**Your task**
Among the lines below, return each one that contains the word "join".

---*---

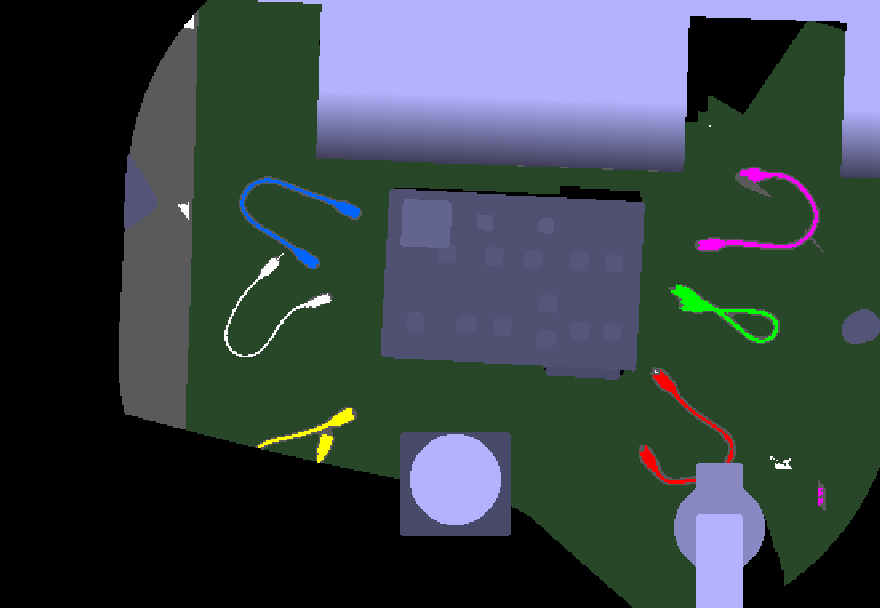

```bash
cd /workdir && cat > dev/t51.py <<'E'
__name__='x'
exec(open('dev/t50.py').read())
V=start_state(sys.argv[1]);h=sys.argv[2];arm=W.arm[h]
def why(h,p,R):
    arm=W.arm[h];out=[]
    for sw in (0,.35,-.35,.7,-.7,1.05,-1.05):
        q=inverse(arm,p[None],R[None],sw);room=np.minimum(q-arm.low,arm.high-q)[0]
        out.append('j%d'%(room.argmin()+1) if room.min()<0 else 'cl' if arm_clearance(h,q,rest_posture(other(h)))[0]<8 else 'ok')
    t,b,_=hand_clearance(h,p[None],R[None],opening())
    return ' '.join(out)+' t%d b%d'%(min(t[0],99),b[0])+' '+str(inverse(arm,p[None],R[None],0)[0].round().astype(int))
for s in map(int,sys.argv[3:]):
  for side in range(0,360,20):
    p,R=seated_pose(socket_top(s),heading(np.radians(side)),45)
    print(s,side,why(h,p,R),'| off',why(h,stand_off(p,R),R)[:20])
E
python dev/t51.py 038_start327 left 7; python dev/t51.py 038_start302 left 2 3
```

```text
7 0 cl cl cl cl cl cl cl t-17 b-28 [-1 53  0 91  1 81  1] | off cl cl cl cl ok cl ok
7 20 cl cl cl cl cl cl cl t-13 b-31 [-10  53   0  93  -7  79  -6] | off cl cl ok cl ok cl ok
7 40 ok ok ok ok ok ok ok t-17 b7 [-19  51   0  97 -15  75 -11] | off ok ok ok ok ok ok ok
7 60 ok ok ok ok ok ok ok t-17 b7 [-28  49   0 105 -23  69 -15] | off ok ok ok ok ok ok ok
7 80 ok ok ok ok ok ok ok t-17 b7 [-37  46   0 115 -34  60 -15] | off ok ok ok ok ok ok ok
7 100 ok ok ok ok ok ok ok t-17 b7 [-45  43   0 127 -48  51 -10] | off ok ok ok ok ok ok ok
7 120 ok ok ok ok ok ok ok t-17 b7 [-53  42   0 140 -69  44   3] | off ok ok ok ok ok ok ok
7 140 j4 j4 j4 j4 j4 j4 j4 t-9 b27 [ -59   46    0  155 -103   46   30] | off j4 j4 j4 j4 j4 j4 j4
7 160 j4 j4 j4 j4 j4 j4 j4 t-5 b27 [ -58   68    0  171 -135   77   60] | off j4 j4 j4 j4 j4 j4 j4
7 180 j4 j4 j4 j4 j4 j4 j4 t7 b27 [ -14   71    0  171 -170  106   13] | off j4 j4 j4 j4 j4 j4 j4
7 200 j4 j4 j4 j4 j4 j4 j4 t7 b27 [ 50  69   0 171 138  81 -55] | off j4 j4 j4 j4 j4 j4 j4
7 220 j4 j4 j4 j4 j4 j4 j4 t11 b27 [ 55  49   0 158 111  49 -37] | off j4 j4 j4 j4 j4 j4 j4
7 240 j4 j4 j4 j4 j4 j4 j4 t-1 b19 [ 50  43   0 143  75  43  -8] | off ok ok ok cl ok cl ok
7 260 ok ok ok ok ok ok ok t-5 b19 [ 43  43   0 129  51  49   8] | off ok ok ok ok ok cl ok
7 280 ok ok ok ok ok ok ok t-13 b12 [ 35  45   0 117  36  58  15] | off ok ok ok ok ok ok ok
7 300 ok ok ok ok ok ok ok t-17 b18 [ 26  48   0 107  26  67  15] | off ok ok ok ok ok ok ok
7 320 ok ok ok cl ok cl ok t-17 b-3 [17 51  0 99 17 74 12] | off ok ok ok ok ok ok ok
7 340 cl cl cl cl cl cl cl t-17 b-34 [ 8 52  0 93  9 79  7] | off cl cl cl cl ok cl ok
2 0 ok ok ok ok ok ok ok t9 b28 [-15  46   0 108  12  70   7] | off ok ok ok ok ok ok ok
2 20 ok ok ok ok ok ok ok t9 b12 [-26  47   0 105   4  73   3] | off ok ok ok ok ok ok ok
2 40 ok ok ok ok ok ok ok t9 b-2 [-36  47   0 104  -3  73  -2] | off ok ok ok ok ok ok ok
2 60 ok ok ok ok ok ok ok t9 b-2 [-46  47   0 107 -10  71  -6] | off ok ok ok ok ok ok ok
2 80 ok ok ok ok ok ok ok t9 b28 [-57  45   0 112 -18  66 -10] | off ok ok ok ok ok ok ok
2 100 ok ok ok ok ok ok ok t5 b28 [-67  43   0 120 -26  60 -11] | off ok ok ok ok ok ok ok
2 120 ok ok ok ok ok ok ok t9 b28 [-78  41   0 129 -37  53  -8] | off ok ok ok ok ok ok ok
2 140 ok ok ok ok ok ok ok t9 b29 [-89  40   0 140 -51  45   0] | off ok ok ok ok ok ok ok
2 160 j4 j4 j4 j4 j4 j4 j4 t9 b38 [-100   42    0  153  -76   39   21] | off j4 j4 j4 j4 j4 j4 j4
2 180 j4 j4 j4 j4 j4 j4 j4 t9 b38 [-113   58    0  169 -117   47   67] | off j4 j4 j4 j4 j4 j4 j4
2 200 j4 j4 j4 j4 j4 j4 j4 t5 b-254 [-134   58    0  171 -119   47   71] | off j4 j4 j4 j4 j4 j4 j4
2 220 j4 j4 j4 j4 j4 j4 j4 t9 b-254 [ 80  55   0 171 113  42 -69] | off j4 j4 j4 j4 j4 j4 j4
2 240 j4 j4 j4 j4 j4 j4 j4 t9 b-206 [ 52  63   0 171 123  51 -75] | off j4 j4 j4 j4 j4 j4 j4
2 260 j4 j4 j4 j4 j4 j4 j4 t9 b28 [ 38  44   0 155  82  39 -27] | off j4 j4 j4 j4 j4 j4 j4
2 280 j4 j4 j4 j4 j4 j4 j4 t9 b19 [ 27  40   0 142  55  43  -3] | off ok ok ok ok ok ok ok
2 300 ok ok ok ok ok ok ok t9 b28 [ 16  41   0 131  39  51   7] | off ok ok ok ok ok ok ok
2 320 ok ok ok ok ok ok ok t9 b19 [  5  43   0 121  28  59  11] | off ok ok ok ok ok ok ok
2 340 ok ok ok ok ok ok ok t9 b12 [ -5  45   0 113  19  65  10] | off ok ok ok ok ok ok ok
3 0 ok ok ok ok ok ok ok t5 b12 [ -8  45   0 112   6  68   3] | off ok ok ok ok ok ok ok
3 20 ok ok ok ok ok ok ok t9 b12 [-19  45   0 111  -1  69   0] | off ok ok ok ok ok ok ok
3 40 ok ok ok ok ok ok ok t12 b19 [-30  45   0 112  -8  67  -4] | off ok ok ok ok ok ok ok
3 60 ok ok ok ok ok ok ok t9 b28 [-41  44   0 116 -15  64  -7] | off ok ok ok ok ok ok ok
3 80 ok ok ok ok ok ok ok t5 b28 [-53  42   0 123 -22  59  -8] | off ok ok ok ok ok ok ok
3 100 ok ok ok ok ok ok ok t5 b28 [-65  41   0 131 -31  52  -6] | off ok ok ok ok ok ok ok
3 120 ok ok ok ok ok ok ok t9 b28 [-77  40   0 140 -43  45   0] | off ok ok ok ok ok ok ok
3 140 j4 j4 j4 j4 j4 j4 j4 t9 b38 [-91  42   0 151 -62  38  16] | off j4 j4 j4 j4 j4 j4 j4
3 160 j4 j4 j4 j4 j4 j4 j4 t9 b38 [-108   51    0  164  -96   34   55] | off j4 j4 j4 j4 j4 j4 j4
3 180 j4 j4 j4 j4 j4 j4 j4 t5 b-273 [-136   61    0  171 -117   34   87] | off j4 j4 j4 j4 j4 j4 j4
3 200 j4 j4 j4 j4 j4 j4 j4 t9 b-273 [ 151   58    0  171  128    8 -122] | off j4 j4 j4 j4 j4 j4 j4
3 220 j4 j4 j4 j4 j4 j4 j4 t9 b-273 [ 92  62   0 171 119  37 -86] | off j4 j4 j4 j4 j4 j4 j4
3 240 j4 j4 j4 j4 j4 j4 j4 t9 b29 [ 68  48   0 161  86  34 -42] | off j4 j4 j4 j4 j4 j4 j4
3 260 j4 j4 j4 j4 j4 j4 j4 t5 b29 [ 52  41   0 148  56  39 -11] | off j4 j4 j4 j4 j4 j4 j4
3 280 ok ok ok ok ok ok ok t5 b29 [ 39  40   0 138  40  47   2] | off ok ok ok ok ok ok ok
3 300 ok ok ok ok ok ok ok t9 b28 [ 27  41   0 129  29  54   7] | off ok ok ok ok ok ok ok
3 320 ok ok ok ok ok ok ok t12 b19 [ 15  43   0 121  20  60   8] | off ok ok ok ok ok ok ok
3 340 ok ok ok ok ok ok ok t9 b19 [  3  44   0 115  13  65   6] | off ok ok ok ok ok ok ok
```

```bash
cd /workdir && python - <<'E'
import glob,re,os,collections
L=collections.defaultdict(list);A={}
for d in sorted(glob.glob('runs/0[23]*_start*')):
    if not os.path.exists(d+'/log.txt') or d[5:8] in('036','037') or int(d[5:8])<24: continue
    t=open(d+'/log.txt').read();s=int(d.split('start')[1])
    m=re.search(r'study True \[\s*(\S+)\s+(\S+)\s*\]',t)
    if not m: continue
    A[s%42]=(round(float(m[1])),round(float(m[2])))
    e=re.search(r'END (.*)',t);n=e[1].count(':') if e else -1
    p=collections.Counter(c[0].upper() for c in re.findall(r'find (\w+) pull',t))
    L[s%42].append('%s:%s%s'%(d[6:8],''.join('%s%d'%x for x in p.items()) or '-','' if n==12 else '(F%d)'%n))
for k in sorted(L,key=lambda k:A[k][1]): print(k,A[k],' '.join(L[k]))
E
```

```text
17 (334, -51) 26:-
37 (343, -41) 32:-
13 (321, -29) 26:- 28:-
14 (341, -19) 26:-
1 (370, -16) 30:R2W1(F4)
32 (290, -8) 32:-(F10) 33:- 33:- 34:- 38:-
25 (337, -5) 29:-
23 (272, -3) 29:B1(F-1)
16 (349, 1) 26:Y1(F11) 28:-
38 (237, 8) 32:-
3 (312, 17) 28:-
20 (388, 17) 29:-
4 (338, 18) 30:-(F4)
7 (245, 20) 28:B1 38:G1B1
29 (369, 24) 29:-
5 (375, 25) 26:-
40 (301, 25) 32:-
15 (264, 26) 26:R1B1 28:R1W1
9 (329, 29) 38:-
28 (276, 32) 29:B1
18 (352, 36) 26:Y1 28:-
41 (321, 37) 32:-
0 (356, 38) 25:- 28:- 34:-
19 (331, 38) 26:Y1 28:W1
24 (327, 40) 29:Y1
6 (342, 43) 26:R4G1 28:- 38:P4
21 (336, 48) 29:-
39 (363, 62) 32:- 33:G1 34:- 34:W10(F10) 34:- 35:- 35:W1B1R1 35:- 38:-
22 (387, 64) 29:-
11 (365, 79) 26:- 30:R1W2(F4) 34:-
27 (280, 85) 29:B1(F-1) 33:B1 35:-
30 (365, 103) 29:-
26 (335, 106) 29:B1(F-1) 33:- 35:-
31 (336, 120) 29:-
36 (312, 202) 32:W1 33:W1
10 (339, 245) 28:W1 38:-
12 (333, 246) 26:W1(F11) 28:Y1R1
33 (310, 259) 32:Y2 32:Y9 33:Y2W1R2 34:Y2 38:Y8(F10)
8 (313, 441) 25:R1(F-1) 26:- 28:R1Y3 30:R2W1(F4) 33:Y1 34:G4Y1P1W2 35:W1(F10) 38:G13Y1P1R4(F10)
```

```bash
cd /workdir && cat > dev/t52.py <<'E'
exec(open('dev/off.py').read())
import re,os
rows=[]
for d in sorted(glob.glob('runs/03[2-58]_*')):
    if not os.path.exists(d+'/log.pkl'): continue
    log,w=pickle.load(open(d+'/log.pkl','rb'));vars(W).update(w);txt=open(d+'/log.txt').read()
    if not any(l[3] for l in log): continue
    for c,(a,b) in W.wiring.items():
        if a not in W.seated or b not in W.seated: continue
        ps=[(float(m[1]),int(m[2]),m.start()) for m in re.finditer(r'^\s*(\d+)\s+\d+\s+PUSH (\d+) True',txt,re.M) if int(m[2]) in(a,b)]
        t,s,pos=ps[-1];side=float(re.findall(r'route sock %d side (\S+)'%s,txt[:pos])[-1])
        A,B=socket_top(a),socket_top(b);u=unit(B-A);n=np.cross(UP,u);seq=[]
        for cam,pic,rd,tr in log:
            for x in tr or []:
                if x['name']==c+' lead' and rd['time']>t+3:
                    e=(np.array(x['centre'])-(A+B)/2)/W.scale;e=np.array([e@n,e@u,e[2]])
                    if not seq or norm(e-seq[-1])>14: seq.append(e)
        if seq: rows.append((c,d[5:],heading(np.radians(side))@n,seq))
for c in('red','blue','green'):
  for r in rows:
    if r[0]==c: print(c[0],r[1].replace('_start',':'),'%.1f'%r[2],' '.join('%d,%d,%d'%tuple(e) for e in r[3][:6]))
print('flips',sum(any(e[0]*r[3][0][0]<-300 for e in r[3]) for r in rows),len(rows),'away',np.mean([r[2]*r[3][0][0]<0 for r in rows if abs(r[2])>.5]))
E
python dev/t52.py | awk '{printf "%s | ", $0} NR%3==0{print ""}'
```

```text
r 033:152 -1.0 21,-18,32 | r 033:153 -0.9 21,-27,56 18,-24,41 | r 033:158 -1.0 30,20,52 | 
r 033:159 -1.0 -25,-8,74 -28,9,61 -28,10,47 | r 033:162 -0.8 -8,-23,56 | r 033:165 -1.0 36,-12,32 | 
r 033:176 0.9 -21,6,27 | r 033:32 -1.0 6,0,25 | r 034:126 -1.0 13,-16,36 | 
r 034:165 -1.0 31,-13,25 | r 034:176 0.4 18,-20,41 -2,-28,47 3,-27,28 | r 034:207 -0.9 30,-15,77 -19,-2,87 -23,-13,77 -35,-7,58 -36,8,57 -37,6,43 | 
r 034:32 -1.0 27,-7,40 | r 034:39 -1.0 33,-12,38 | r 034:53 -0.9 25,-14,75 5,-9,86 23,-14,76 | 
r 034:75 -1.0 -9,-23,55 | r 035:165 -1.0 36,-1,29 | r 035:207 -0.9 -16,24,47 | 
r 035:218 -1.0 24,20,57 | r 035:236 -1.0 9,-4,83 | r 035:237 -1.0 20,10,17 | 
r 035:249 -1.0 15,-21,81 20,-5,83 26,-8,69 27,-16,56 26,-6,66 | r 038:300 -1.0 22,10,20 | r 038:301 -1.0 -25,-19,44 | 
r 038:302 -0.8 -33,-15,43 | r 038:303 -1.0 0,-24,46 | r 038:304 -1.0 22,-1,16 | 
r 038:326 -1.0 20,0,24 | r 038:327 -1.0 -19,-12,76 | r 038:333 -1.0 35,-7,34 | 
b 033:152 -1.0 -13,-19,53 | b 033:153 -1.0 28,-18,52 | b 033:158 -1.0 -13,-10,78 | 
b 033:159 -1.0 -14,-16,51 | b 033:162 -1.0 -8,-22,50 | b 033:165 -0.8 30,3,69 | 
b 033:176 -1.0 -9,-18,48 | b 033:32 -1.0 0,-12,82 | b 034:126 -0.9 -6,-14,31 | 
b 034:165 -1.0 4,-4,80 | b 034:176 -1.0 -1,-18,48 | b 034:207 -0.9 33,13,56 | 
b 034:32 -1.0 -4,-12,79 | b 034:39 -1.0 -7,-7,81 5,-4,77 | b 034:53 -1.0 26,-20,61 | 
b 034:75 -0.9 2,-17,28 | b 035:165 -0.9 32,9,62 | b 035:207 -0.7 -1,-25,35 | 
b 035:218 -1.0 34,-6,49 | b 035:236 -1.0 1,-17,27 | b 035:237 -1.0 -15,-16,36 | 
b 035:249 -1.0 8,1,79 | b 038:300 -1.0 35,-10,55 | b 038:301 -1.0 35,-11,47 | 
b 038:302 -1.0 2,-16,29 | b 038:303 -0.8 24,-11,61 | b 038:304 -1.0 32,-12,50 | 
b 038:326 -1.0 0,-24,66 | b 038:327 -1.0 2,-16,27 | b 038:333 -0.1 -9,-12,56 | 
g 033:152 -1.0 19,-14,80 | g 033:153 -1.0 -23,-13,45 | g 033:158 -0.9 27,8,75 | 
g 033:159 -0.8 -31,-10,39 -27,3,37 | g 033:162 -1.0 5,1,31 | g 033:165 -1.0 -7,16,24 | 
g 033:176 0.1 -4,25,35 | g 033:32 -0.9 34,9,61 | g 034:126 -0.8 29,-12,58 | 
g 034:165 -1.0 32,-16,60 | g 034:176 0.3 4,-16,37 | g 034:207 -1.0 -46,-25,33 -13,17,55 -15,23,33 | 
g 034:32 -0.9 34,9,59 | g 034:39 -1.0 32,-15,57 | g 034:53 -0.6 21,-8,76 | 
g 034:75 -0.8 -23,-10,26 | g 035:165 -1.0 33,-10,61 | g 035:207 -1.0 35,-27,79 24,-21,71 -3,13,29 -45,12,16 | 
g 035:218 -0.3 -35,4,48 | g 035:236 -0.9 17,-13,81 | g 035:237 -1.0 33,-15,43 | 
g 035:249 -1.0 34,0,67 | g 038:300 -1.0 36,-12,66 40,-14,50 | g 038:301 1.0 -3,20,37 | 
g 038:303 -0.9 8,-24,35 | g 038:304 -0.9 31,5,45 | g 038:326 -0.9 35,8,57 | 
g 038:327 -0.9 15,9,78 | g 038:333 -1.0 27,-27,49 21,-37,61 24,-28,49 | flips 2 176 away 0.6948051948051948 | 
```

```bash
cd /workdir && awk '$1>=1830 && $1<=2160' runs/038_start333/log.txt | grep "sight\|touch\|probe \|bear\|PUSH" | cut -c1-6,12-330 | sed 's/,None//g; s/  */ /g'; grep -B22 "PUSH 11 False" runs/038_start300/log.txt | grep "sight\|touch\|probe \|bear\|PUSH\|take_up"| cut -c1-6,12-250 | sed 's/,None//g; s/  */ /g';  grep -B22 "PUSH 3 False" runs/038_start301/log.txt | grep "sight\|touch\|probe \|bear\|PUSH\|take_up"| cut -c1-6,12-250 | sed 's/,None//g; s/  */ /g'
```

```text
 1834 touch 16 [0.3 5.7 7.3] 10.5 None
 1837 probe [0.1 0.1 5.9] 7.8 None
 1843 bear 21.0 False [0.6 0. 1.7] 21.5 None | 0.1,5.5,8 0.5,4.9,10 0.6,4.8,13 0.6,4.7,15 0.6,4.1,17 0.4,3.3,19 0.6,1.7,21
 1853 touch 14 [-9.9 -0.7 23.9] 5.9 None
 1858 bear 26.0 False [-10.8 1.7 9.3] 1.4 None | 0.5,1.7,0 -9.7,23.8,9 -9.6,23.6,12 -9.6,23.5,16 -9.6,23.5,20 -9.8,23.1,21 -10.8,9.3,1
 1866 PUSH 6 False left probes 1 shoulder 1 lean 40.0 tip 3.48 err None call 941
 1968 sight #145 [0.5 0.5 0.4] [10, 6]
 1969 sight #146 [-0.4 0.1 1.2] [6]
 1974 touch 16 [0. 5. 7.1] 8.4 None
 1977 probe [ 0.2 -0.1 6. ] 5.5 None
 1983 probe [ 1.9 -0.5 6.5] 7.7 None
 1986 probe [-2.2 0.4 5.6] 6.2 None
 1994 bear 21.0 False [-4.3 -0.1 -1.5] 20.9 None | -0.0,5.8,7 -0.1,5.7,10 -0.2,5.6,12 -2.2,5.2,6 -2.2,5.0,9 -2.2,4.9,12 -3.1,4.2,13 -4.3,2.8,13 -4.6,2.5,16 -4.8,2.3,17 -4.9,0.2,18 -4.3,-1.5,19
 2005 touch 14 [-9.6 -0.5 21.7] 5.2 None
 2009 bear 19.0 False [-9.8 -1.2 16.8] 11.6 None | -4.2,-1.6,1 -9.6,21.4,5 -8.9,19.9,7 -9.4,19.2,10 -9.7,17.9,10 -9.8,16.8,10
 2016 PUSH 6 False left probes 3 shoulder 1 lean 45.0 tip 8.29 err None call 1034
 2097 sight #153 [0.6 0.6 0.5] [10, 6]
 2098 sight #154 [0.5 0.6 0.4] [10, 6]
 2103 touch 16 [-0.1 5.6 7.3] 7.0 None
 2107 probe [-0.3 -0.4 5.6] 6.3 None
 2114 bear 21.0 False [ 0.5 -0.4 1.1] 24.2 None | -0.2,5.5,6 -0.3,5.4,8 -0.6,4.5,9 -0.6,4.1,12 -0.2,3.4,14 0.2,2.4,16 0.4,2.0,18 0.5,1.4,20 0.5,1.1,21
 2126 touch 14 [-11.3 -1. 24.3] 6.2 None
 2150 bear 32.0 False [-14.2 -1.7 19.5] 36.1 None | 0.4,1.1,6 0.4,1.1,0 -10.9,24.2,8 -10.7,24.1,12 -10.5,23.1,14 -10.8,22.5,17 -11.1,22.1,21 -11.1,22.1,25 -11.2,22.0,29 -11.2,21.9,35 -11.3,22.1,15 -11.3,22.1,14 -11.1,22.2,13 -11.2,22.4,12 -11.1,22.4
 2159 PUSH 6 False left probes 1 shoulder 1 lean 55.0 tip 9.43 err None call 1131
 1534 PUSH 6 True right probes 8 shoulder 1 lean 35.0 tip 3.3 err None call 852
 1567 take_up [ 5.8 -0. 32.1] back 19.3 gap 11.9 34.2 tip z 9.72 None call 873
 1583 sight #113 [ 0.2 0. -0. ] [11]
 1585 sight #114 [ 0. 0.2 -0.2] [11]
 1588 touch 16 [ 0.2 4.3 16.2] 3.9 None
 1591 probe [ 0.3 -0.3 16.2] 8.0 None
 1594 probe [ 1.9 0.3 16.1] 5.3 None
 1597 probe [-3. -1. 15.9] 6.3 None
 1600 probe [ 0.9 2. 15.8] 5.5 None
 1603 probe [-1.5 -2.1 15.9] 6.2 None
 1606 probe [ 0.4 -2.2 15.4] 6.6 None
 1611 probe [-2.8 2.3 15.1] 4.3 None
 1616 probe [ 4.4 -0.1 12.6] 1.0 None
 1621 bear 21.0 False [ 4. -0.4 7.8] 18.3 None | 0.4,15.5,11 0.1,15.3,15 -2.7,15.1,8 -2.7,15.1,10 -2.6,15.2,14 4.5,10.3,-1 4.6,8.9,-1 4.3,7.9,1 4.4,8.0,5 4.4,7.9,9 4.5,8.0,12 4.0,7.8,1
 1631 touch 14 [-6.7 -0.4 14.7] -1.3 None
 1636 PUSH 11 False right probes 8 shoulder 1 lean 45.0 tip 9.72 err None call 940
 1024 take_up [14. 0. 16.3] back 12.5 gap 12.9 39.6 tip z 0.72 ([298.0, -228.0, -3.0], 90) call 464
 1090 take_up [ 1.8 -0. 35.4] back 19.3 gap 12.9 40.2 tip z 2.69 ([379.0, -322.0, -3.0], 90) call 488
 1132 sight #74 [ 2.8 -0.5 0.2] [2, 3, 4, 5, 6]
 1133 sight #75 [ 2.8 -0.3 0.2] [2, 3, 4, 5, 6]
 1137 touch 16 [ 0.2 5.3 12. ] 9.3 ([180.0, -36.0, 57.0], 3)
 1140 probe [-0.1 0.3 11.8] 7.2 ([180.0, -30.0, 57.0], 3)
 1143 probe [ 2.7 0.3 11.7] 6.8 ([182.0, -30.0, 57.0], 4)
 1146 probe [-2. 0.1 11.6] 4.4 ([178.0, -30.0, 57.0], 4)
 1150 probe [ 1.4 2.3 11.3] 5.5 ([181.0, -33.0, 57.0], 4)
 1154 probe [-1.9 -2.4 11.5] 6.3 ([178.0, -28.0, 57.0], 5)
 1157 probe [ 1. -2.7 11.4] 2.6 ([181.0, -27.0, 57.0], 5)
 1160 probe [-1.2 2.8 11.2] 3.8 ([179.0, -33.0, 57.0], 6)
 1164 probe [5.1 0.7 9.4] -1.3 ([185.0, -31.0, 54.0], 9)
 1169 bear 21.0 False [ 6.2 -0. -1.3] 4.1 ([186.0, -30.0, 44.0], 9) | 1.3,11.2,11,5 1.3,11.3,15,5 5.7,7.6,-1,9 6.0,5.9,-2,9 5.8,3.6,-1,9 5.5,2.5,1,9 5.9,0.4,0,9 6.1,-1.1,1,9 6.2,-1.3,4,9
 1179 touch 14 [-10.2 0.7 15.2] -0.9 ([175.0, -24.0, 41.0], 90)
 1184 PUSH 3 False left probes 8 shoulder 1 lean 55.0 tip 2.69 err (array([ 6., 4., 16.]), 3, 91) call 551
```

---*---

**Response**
    return ' '.join(out)+' t%d b%d'%(min(t[0],99),b[0])+' '+str(inverse(arm,p[None],R[None],0)[0].round().astype(int))
    L[s%42].append('%s:%s%s'%(d[6:8],''.join('%s%d'%x for x in p.items()) or '-','' if n==12 else '(F%d)'%n))
for k in sorted(L,key=lambda k:A[k][1]): print(k,A[k],' '.join(L[k]))
    if r[0]==c: print(c[0],r[1].replace('_start',':'),'%.1f'%r[2],' '.join('%d,%d,%d'%tuple(e) for e in r[3][:6]))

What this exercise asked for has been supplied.